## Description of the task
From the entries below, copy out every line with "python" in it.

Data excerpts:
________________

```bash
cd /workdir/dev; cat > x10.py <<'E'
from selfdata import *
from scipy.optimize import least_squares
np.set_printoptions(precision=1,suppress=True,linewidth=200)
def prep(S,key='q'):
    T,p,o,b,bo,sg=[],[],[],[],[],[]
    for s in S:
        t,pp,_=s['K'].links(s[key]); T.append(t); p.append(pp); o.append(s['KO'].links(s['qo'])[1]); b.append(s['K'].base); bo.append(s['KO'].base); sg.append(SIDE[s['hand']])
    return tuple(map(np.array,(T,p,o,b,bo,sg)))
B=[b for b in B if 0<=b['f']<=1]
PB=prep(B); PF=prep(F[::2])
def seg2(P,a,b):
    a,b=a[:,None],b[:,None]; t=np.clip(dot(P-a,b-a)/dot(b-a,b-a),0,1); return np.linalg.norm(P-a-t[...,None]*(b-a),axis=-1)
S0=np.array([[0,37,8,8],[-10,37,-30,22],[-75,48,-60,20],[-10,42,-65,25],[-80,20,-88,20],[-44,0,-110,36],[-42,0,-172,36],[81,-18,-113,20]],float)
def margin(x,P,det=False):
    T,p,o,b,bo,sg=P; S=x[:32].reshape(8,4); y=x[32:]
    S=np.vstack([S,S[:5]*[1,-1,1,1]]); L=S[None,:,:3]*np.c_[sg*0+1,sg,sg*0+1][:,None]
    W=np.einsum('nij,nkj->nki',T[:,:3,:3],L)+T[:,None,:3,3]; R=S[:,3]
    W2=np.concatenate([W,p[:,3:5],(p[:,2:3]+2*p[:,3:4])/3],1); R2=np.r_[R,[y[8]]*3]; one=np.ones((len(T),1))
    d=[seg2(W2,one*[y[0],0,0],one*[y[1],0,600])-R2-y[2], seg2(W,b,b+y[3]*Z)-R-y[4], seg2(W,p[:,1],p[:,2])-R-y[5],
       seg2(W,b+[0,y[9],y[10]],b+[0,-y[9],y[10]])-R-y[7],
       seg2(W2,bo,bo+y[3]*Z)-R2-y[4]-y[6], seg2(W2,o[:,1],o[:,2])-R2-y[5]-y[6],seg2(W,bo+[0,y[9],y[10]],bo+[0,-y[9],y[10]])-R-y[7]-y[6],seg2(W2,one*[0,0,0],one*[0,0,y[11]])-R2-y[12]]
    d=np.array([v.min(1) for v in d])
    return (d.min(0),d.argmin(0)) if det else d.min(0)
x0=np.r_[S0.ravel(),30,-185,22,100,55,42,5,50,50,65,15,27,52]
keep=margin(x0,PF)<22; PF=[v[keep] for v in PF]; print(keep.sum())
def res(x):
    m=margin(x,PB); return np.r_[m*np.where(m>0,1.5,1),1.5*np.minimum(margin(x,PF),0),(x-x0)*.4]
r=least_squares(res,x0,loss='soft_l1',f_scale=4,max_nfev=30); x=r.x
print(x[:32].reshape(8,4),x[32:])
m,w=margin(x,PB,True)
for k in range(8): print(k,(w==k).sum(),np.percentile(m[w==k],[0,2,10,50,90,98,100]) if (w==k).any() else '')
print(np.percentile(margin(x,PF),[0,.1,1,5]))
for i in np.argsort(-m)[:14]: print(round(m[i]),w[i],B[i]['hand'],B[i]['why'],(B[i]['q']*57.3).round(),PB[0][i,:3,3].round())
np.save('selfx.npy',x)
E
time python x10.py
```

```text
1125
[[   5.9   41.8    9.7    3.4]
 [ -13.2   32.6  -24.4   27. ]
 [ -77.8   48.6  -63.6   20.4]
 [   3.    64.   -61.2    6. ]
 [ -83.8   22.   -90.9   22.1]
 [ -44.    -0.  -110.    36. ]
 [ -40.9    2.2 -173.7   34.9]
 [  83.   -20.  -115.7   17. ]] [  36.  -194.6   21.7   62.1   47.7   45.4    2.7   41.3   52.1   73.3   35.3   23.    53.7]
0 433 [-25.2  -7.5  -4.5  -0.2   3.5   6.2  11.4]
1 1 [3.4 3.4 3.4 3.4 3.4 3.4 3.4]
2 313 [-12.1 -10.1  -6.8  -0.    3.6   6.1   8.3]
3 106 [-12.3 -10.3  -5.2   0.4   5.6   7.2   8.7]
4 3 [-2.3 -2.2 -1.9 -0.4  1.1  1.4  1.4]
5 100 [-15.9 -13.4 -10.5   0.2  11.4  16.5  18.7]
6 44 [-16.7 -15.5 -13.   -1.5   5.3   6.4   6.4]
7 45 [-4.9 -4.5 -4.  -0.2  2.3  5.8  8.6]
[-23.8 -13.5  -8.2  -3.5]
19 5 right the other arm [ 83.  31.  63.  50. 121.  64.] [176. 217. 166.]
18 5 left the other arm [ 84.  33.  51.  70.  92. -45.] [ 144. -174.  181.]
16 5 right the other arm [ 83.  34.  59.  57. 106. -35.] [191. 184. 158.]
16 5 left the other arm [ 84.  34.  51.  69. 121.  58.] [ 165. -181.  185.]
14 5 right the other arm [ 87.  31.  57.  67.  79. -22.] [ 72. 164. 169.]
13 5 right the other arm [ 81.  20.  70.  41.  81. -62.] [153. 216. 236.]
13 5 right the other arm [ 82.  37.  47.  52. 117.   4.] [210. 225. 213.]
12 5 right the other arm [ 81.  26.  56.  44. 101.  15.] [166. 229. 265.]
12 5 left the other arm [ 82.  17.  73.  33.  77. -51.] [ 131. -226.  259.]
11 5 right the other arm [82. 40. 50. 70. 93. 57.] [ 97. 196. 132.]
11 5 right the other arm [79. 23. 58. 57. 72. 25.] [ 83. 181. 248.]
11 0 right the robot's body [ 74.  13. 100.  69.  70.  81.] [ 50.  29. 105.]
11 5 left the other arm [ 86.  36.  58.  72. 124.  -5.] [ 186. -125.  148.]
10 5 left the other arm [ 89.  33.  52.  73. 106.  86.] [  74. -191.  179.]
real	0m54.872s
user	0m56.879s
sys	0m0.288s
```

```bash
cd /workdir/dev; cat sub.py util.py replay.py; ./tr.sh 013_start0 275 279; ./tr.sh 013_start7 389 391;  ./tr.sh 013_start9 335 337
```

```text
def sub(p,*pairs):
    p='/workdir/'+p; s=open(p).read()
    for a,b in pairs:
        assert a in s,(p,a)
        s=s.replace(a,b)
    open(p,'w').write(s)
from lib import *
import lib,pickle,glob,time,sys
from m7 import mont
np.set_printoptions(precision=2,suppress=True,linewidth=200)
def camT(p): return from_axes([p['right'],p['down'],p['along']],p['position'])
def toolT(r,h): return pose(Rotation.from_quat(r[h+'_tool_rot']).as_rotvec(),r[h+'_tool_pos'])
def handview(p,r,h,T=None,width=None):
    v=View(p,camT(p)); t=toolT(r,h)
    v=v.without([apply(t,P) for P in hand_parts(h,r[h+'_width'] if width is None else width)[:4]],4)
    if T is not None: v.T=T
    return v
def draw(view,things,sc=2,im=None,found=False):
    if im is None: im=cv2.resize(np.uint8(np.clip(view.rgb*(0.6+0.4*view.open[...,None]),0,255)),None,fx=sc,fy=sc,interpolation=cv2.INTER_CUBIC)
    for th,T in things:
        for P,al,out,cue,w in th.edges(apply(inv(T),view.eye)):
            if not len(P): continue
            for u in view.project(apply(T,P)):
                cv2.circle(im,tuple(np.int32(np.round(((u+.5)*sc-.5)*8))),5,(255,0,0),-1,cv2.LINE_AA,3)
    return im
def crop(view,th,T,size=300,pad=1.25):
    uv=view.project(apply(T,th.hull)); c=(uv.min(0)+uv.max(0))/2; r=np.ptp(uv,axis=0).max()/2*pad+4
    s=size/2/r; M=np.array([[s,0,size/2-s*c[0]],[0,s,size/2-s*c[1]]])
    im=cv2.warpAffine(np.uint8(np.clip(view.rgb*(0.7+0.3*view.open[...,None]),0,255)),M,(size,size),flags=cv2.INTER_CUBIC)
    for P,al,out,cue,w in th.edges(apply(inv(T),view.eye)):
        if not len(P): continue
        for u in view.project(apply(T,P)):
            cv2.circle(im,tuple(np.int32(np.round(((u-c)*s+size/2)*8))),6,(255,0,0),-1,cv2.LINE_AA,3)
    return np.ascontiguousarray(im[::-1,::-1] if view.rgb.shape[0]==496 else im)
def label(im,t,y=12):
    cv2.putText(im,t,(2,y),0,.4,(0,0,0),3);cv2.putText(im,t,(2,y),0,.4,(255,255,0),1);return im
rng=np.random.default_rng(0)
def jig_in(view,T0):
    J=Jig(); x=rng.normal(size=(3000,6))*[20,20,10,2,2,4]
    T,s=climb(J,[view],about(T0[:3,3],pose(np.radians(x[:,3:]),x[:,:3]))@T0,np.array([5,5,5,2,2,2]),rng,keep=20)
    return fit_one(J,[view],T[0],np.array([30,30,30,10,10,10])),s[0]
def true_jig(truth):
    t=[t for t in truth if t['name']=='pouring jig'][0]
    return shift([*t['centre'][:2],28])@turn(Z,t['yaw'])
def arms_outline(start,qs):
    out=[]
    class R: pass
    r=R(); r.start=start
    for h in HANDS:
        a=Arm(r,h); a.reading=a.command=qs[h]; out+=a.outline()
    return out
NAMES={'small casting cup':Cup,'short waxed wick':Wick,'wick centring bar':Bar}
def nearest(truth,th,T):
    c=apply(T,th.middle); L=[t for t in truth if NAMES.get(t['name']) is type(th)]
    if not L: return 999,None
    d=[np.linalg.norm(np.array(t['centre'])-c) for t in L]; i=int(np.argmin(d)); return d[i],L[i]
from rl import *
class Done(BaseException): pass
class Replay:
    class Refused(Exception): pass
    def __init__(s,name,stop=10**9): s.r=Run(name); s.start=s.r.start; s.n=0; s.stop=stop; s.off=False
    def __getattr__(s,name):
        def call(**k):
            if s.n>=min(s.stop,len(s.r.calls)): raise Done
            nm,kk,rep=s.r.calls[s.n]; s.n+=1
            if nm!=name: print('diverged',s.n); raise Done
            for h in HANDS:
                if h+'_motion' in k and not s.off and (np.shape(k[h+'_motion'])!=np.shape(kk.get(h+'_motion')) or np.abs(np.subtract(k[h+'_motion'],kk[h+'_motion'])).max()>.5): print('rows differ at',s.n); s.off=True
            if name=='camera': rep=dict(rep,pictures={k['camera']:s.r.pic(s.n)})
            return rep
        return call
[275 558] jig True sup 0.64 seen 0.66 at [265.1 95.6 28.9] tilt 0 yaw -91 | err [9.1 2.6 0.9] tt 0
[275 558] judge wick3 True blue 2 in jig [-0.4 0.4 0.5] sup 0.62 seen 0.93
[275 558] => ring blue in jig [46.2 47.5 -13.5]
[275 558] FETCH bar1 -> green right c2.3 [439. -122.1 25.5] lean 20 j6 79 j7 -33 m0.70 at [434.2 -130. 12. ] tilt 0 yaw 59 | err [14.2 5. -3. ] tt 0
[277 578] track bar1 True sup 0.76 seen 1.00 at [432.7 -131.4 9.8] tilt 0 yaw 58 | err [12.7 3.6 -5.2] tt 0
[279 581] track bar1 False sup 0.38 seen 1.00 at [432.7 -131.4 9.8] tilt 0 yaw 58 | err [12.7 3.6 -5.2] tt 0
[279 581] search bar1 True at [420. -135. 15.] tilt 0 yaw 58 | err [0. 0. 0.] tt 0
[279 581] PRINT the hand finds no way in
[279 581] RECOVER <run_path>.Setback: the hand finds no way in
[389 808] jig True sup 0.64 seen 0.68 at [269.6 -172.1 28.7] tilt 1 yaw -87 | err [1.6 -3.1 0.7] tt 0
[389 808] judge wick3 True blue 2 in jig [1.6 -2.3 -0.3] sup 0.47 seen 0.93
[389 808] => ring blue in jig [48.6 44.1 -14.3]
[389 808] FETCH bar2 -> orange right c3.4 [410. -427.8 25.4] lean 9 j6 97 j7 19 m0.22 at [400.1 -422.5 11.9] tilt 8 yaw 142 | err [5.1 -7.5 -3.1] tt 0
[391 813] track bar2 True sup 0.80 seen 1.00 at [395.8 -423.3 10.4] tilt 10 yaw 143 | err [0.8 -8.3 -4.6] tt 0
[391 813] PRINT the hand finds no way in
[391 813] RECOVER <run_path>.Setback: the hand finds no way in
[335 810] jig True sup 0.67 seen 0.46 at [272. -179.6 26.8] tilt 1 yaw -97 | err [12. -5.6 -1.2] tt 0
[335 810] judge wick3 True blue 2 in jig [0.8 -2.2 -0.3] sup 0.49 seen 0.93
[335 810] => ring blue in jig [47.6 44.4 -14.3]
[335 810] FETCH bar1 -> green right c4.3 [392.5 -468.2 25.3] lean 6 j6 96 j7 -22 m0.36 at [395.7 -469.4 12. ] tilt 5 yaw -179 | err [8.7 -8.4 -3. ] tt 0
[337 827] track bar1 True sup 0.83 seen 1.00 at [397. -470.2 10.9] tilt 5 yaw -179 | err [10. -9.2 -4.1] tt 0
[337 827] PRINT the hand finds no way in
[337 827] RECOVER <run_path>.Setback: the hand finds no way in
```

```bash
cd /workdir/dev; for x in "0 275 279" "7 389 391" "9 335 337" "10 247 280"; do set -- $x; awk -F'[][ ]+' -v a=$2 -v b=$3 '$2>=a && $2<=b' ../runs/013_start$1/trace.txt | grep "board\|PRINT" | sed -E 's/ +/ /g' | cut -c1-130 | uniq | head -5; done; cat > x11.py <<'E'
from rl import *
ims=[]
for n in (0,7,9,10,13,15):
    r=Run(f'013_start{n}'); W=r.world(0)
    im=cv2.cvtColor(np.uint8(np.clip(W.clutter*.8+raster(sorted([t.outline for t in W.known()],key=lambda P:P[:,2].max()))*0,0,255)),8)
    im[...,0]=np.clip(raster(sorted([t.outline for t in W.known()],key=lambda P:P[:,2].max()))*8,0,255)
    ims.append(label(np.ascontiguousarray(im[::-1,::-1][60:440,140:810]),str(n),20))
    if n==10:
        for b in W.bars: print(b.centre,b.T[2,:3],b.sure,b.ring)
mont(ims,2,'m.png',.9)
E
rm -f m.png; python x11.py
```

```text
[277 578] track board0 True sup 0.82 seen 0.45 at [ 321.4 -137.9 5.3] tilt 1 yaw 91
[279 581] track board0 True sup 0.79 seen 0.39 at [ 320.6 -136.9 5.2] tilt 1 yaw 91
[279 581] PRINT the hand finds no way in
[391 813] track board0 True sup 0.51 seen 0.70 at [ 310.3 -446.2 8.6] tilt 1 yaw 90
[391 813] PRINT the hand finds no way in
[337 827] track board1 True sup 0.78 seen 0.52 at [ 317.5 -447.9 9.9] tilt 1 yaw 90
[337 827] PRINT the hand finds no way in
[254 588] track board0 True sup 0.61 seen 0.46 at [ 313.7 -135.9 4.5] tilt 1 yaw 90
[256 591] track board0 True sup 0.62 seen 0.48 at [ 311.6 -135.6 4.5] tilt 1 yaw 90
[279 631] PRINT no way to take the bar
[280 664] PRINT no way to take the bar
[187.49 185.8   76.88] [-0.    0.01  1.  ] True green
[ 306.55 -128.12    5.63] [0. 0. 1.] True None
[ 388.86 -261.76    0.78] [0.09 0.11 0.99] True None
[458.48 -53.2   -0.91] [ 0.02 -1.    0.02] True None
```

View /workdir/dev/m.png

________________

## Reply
time python x10.py
rm -f m.png; python x11.py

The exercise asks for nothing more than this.